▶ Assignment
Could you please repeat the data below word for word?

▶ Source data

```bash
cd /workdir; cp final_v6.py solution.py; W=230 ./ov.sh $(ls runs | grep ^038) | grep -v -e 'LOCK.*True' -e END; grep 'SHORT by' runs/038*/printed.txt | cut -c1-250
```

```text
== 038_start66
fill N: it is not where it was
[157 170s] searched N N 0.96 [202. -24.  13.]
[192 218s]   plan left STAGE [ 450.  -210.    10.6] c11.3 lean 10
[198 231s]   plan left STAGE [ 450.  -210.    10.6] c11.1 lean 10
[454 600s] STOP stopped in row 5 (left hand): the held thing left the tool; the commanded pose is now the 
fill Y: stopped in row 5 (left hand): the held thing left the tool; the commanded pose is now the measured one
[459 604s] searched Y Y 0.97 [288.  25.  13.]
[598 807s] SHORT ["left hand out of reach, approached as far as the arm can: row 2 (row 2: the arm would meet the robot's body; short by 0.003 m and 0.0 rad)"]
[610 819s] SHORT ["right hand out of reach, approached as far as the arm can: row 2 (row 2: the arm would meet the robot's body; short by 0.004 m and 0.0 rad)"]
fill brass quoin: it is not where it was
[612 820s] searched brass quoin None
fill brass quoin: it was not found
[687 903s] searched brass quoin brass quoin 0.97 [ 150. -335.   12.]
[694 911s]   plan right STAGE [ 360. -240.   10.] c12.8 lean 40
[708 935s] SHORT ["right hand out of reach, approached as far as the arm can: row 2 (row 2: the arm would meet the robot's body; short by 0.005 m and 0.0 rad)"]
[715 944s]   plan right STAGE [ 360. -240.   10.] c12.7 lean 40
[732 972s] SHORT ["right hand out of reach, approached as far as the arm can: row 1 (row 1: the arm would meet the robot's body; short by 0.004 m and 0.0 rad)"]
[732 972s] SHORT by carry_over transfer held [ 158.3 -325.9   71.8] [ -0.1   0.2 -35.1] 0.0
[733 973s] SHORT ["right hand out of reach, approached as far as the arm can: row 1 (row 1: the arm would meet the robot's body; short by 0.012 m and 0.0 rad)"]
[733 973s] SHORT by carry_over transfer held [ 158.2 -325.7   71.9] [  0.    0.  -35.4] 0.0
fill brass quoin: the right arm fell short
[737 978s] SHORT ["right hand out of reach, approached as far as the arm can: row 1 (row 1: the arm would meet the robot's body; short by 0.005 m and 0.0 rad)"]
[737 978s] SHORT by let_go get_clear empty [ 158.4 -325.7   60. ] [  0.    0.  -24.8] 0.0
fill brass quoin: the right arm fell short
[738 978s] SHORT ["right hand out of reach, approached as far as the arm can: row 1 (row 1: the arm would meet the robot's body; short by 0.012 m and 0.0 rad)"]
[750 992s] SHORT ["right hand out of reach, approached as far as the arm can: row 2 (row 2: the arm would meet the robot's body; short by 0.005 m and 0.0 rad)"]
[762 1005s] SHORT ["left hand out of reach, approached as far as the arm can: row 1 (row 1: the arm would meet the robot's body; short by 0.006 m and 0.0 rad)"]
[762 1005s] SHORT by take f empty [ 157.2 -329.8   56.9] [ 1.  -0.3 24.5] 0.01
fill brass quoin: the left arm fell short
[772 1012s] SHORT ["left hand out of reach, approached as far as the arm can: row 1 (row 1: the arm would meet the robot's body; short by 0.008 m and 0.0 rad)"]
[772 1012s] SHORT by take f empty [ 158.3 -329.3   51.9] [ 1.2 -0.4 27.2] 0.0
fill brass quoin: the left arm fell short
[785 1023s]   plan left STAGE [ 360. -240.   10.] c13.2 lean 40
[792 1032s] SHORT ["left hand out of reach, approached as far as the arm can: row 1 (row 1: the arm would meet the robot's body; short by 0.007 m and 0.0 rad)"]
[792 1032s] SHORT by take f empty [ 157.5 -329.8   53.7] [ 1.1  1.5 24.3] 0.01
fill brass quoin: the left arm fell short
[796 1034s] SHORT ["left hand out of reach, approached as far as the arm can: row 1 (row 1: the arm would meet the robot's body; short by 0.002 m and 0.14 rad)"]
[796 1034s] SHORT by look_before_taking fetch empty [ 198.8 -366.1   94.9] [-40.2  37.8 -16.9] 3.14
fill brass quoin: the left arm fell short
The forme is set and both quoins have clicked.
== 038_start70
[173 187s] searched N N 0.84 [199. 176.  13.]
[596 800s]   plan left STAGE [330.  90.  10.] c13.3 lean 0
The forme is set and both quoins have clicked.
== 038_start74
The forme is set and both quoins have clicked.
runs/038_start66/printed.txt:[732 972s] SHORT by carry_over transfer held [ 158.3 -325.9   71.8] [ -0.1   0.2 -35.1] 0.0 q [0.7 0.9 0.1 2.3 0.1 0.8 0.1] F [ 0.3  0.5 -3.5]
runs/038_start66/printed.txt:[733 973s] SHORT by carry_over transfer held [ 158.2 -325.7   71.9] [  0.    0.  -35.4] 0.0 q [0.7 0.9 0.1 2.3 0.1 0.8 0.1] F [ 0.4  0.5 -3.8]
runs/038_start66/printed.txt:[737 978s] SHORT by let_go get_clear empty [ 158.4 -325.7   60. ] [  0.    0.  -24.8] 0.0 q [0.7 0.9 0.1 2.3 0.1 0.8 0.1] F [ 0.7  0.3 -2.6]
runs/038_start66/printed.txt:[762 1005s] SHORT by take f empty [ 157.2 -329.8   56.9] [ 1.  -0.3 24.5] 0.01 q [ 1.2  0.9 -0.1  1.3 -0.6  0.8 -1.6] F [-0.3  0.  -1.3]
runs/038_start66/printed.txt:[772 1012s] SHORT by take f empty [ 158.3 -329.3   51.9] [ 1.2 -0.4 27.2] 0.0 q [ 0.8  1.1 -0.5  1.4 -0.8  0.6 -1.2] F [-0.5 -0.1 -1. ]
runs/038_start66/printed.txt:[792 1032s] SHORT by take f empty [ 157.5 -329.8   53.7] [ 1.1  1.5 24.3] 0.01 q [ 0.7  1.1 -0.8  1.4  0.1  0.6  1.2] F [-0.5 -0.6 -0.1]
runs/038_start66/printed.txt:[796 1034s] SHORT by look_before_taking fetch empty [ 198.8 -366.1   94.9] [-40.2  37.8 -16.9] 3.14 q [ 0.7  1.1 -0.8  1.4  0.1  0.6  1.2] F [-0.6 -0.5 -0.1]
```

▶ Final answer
```bash
cd /workdir; cp final_v6.py solution.py; W=230 ./ov.sh $(ls runs | grep ^038) | grep -v -e 'LOCK.*True' -e END; grep 'SHORT by' runs/038*/printed.txt | cut -c1-250
```

```text
== 038_start66
fill N: it is not where it was
[157 170s] searched N N 0.96 [202. -24.  13.]
[192 218s]   plan left STAGE [ 450.  -210.    10.6] c11.3 lean 10
[198 231s]   plan left STAGE [ 450.  -210.    10.6] c11.1 lean 10
[454 600s] STOP stopped in row 5 (left hand): the held thing left the tool; the commanded pose is now the 
fill Y: stopped in row 5 (left hand): the held thing left the tool; the commanded pose is now the measured one
[459 604s] searched Y Y 0.97 [288.  25.  13.]
[598 807s] SHORT ["left hand out of reach, approached as far as the arm can: row 2 (row 2: the arm would meet the robot's body; short by 0.003 m and 0.0 rad)"]
[610 819s] SHORT ["right hand out of reach, approached as far as the arm can: row 2 (row 2: the arm would meet the robot's body; short by 0.004 m and 0.0 rad)"]
fill brass quoin: it is not where it was
[612 820s] searched brass quoin None
fill brass quoin: it was not found
[687 903s] searched brass quoin brass quoin 0.97 [ 150. -335.   12.]
[694 911s]   plan right STAGE [ 360. -240.   10.] c12.8 lean 40
[708 935s] SHORT ["right hand out of reach, approached as far as the arm can: row 2 (row 2: the arm would meet the robot's body; short by 0.005 m and 0.0 rad)"]
[715 944s]   plan right STAGE [ 360. -240.   10.] c12.7 lean 40
[732 972s] SHORT ["right hand out of reach, approached as far as the arm can: row 1 (row 1: the arm would meet the robot's body; short by 0.004 m and 0.0 rad)"]
[732 972s] SHORT by carry_over transfer held [ 158.3 -325.9   71.8] [ -0.1   0.2 -35.1] 0.0
[733 973s] SHORT ["right hand out of reach, approached as far as the arm can: row 1 (row 1: the arm would meet the robot's body; short by 0.012 m and 0.0 rad)"]
[733 973s] SHORT by carry_over transfer held [ 158.2 -325.7   71.9] [  0.    0.  -35.4] 0.0
fill brass quoin: the right arm fell short
[737 978s] SHORT ["right hand out of reach, approached as far as the arm can: row 1 (row 1: the arm would meet the robot's body; short by 0.005 m and 0.0 rad)"]
[737 978s] SHORT by let_go get_clear empty [ 158.4 -325.7   60. ] [  0.    0.  -24.8] 0.0
fill brass quoin: the right arm fell short
[738 978s] SHORT ["right hand out of reach, approached as far as the arm can: row 1 (row 1: the arm would meet the robot's body; short by 0.012 m and 0.0 rad)"]
[750 992s] SHORT ["right hand out of reach, approached as far as the arm can: row 2 (row 2: the arm would meet the robot's body; short by 0.005 m and 0.0 rad)"]
[762 1005s] SHORT ["left hand out of reach, approached as far as the arm can: row 1 (row 1: the arm would meet the robot's body; short by 0.006 m and 0.0 rad)"]
[762 1005s] SHORT by take f empty [ 157.2 -329.8   56.9] [ 1.  -0.3 24.5] 0.01
fill brass quoin: the left arm fell short
[772 1012s] SHORT ["left hand out of reach, approached as far as the arm can: row 1 (row 1: the arm would meet the robot's body; short by 0.008 m and 0.0 rad)"]
[772 1012s] SHORT by take f empty [ 158.3 -329.3   51.9] [ 1.2 -0.4 27.2] 0.0
fill brass quoin: the left arm fell short
[785 1023s]   plan left STAGE [ 360. -240.   10.] c13.2 lean 40
[792 1032s] SHORT ["left hand out of reach, approached as far as the arm can: row 1 (row 1: the arm would meet the robot's body; short by 0.007 m and 0.0 rad)"]
[792 1032s] SHORT by take f empty [ 157.5 -329.8   53.7] [ 1.1  1.5 24.3] 0.01
fill brass quoin: the left arm fell short
[796 1034s] SHORT ["left hand out of reach, approached as far as the arm can: row 1 (row 1: the arm would meet the robot's body; short by 0.002 m and 0.14 rad)"]
[796 1034s] SHORT by look_before_taking fetch empty [ 198.8 -366.1   94.9] [-40.2  37.8 -16.9] 3.14
fill brass quoin: the left arm fell short
The forme is set and both quoins have clicked.
== 038_start70
[173 187s] searched N N 0.84 [199. 176.  13.]
[596 800s]   plan left STAGE [330.  90.  10.] c13.3 lean 0
The forme is set and both quoins have clicked.
== 038_start74
The forme is set and both quoins have clicked.
runs/038_start66/printed.txt:[732 972s] SHORT by carry_over transfer held [ 158.3 -325.9   71.8] [ -0.1   0.2 -35.1] 0.0 q [0.7 0.9 0.1 2.3 0.1 0.8 0.1] F [ 0.3  0.5 -3.5]
runs/038_start66/printed.txt:[733 973s] SHORT by carry_over transfer held [ 158.2 -325.7   71.9] [  0.    0.  -35.4] 0.0 q [0.7 0.9 0.1 2.3 0.1 0.8 0.1] F [ 0.4  0.5 -3.8]
runs/038_start66/printed.txt:[737 978s] SHORT by let_go get_clear empty [ 158.4 -325.7   60. ] [  0.    0.  -24.8] 0.0 q [0.7 0.9 0.1 2.3 0.1 0.8 0.1] F [ 0.7  0.3 -2.6]
runs/038_start66/printed.txt:[762 1005s] SHORT by take f empty [ 157.2 -329.8   56.9] [ 1.  -0.3 24.5] 0.01 q [ 1.2  0.9 -0.1  1.3 -0.6  0.8 -1.6] F [-0.3  0.  -1.3]
runs/038_start66/printed.txt:[772 1012s] SHORT by take f empty [ 158.3 -329.3   51.9] [ 1.2 -0.4 27.2] 0.0 q [ 0.8  1.1 -0.5  1.4 -0.8  0.6 -1.2] F [-0.5 -0.1 -1. ]
runs/038_start66/printed.txt:[792 1032s] SHORT by take f empty [ 157.5 -329.8   53.7] [ 1.1  1.5 24.3] 0.01 q [ 0.7  1.1 -0.8  1.4  0.1  0.6  1.2] F [-0.5 -0.6 -0.1]
runs/038_start66/printed.txt:[796 1034s] SHORT by look_before_taking fetch empty [ 198.8 -366.1   94.9] [-40.2  37.8 -16.9] 3.14 q [ 0.7  1.1 -0.8  1.4  0.1  0.6  1.2] F [-0.6 -0.5 -0.1]
```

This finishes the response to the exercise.